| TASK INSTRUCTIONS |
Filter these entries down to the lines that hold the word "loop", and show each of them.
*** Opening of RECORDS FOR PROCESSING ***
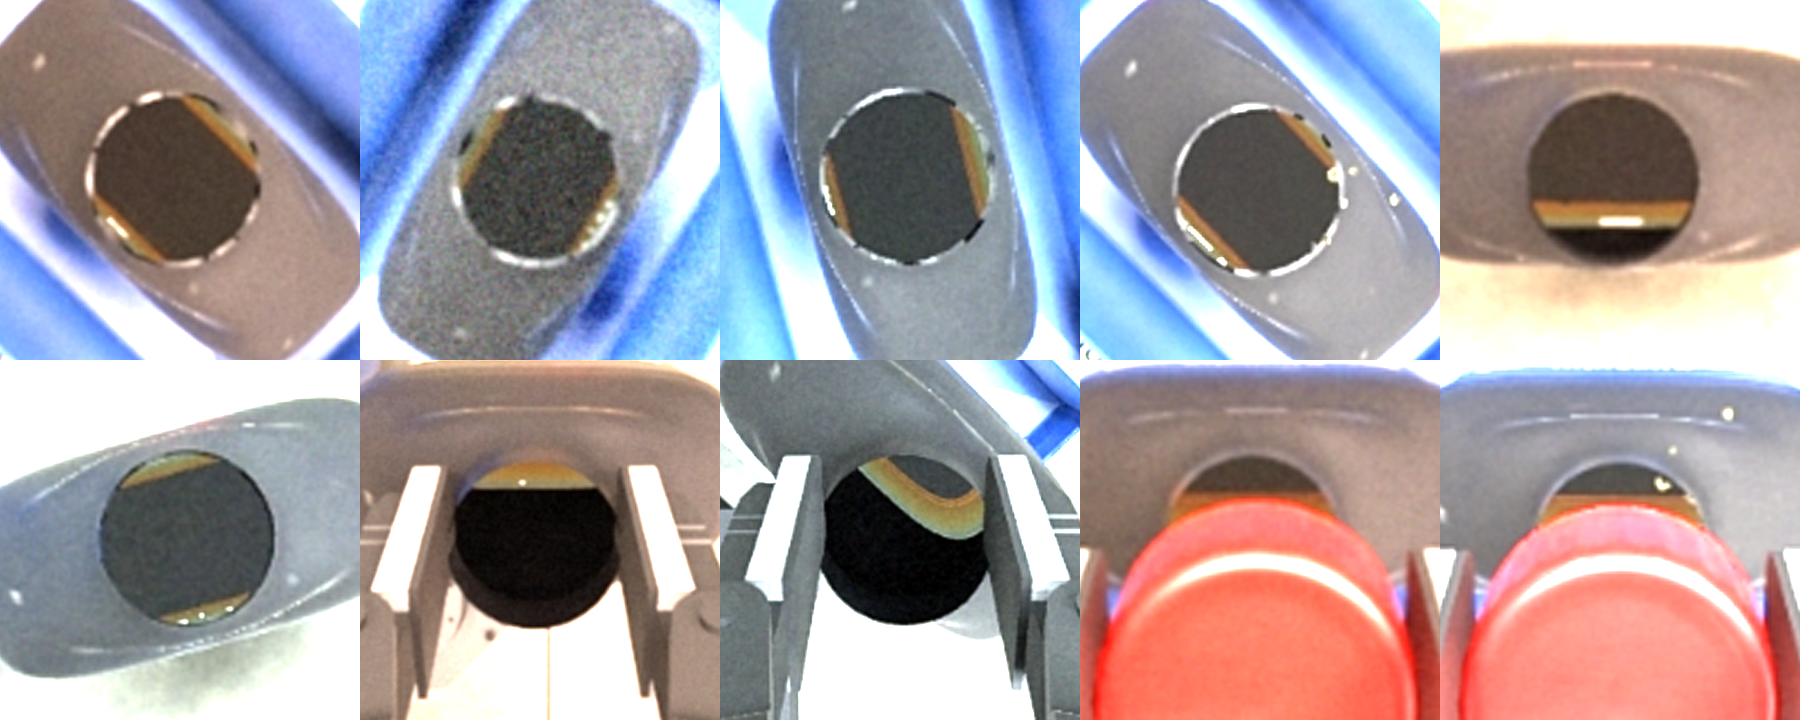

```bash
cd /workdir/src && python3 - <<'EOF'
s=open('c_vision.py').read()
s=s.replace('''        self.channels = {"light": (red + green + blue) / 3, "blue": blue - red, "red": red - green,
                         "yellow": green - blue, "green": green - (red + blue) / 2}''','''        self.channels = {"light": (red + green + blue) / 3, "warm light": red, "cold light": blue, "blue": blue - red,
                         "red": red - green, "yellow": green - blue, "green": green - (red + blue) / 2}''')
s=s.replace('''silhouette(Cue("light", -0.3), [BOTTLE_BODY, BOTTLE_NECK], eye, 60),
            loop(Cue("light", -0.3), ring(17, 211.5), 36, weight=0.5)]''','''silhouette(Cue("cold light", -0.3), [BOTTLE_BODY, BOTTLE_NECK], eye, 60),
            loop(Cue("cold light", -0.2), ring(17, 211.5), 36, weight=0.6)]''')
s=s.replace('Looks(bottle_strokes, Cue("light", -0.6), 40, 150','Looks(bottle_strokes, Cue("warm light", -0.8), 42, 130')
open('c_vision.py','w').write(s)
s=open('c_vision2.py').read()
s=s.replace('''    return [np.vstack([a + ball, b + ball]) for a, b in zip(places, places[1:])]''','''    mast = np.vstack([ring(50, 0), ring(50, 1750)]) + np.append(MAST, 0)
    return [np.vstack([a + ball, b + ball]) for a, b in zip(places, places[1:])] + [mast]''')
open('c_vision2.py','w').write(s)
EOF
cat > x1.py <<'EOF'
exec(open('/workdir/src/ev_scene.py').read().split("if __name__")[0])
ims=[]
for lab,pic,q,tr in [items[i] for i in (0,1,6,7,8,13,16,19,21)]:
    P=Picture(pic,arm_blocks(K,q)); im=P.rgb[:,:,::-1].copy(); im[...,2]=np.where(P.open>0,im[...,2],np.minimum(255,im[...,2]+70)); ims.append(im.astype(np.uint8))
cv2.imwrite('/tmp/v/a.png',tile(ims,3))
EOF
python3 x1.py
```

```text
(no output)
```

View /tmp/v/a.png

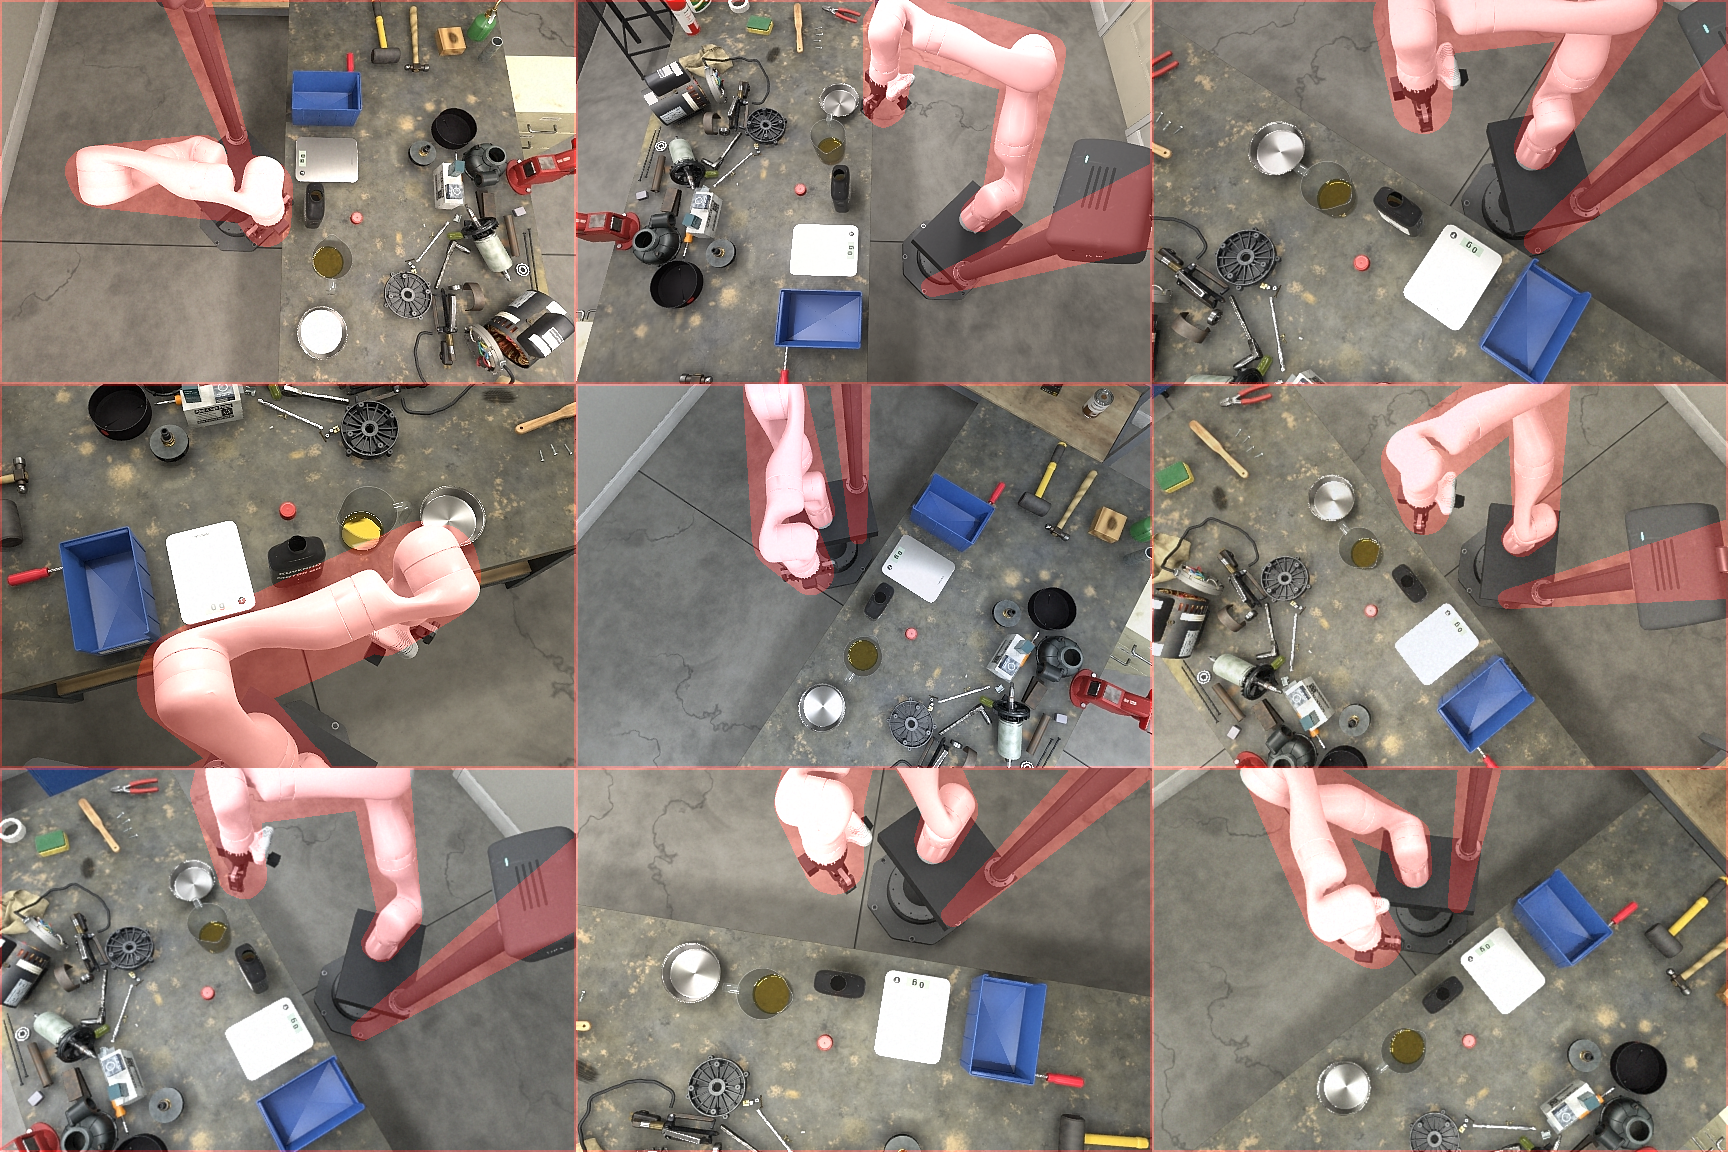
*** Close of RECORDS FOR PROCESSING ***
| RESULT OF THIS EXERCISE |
            loop(Cue("light", -0.3), ring(17, 211.5), 36, weight=0.5)]''','''silhouette(Cue("cold light", -0.3), [BOTTLE_BODY, BOTTLE_NECK], eye, 60),
            loop(Cue("cold light", -0.2), ring(17, 211.5), 36, weight=0.6)]''')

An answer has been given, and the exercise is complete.